"West Ham United potwierdza, iż Aaron Cresswell, Łukasz Fabiański, Vladimír Coufal i Danny Ings opuszczą klub po wygaśnięciu ich kontraktów pod koniec sezonu 2024/25" - taki komunikat londyńskiego klubu ukazał się w piątek 9 maja. Co rozpoczęło dyskusje o przyszłości byłego reprezentanta Polski.
REKLAMA
Zobacz wideo Kosecki mocno o Manchesterze United: To jest chyba przeklęty klub
Łukasz Fabiański odchodzi z West Hamu United. To będzie jego kolejny klub? "Cały czas możliwe"

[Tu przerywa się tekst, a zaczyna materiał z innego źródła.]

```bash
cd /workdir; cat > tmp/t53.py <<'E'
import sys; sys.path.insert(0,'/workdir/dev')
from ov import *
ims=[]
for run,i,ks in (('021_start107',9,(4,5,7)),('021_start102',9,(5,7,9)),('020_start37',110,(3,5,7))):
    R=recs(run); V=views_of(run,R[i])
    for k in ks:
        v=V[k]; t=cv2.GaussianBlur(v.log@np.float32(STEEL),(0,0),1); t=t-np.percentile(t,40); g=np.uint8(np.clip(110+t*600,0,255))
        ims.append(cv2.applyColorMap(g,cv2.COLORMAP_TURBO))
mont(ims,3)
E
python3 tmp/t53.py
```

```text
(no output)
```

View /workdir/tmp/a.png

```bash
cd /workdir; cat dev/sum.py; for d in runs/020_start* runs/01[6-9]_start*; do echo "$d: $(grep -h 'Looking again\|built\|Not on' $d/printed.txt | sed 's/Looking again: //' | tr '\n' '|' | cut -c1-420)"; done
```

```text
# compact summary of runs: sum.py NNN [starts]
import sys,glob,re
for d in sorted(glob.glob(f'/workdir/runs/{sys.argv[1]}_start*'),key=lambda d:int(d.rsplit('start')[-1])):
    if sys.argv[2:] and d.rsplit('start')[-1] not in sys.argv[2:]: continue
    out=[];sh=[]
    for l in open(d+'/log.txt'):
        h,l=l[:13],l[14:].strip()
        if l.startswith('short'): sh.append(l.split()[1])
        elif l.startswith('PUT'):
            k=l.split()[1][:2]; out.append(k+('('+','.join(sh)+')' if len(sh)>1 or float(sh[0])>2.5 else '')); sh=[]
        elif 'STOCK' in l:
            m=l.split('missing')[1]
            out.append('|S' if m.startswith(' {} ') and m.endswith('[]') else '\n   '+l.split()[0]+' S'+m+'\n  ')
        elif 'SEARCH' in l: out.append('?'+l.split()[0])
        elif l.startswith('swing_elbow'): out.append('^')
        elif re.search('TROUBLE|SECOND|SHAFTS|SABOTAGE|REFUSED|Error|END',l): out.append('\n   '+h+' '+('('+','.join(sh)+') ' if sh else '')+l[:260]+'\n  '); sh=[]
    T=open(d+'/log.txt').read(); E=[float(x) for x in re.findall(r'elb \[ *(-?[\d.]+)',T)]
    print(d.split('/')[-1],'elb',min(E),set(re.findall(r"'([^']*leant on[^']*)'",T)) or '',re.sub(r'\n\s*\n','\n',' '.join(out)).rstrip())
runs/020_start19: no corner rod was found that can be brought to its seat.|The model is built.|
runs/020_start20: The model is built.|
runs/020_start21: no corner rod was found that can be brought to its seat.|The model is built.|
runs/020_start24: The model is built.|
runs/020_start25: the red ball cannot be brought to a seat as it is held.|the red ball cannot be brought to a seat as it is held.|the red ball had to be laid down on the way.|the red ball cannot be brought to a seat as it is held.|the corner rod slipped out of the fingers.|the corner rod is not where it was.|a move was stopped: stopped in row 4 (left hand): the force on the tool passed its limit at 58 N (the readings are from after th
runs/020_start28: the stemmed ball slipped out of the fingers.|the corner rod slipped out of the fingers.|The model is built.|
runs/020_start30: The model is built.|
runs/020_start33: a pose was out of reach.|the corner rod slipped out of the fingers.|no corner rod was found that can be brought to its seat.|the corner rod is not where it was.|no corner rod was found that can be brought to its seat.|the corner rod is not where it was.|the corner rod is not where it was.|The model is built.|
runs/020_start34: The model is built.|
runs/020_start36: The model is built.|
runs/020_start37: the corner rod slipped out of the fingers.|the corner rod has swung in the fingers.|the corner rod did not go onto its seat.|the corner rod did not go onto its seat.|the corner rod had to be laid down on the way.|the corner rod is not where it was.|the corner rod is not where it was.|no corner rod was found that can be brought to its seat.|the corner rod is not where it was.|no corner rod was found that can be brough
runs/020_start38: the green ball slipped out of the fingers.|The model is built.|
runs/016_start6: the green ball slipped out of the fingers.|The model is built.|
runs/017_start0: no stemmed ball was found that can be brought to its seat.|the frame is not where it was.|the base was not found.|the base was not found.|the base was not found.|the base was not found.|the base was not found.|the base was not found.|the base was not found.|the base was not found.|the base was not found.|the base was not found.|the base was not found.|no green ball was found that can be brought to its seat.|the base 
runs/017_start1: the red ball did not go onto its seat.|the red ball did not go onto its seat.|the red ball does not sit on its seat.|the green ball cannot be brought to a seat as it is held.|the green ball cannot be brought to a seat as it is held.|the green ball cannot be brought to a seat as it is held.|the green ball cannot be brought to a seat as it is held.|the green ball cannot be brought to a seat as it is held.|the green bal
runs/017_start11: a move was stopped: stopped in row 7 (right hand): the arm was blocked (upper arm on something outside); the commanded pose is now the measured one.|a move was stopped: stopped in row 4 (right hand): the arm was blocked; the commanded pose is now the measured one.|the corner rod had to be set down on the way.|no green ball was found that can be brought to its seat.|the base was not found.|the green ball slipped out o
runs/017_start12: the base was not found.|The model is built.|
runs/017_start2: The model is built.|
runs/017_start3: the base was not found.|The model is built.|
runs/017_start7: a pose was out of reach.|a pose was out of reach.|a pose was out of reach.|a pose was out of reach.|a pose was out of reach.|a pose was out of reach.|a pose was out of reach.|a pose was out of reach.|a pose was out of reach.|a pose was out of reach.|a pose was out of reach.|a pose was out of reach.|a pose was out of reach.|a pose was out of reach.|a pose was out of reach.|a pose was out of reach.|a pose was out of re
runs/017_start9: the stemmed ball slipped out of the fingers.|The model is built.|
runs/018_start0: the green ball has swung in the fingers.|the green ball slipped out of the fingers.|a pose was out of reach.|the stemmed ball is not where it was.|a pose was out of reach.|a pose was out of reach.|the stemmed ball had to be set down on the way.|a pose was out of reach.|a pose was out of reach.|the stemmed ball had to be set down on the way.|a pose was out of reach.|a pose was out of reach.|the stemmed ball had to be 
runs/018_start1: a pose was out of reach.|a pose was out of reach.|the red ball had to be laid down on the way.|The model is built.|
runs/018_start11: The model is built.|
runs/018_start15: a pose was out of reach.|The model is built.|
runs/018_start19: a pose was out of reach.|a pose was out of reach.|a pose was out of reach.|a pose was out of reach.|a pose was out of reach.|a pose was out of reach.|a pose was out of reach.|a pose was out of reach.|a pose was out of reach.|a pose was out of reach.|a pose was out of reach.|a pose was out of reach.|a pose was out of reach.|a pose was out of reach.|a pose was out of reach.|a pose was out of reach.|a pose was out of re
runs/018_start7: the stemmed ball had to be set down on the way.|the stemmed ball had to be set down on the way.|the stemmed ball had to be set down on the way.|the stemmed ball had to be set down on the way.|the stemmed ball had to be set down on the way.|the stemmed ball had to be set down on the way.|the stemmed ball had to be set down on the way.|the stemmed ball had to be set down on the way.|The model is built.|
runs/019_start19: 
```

Czy jedną z opcji dla 40-latka jest powrót do Polski, a konkretnie do Legii Warszawa, gdzie występował w latach 2005-2007? Głos w tej sprawie zabrał dziennikarz Sebastian Staszewski w programie "Pogadajmy o piłce" na kanale Meczyki.pl na YouTube.
- Po informacji, iż Fabiański opuszcza West Ham, zaktywizowali się kibice Legii i napisali, iż "super by było" - zaczął. A następnie ocenił szanse na powrót Fabiańskiego do stołecznego klubu. - Tam jest kwestia syna, który chodzi do szkoły i pamiętam, iż jak ostatnio z Łukaszem rozmawialiśmy, to on chciał, aby syn ukończył tam edukację. Jednak, tak jak z Karolem Świderskim, nie mówiłbym definitywnie nie. Moim zdaniem Michał Żewłakow ma w sobie tyle uroku - wyjaśnił.
Zobacz też: Kosmiczne zarobki Viniciusa w Realu! Wszystko wyszło na jaw
W takim transferze sporą rolę mogłyby odegrać kwestie sentymentalne. - Finanse to ostatnia kwestia, jaką Łukasz poruszy w rozmowie. Natomiast jeżeli będzie chciał wykonać taki emocjonalny krok i na przykład pożegnać się z piłką za rok w Warszawie, to jeżeli w Legii również będzie chęć, są w stanie się dogadać. Będzie bardzo trudno, natomiast uważam, iż to cały czas możliwe i pozostawiłbym otwartą furtkę - powiedział Staszewski.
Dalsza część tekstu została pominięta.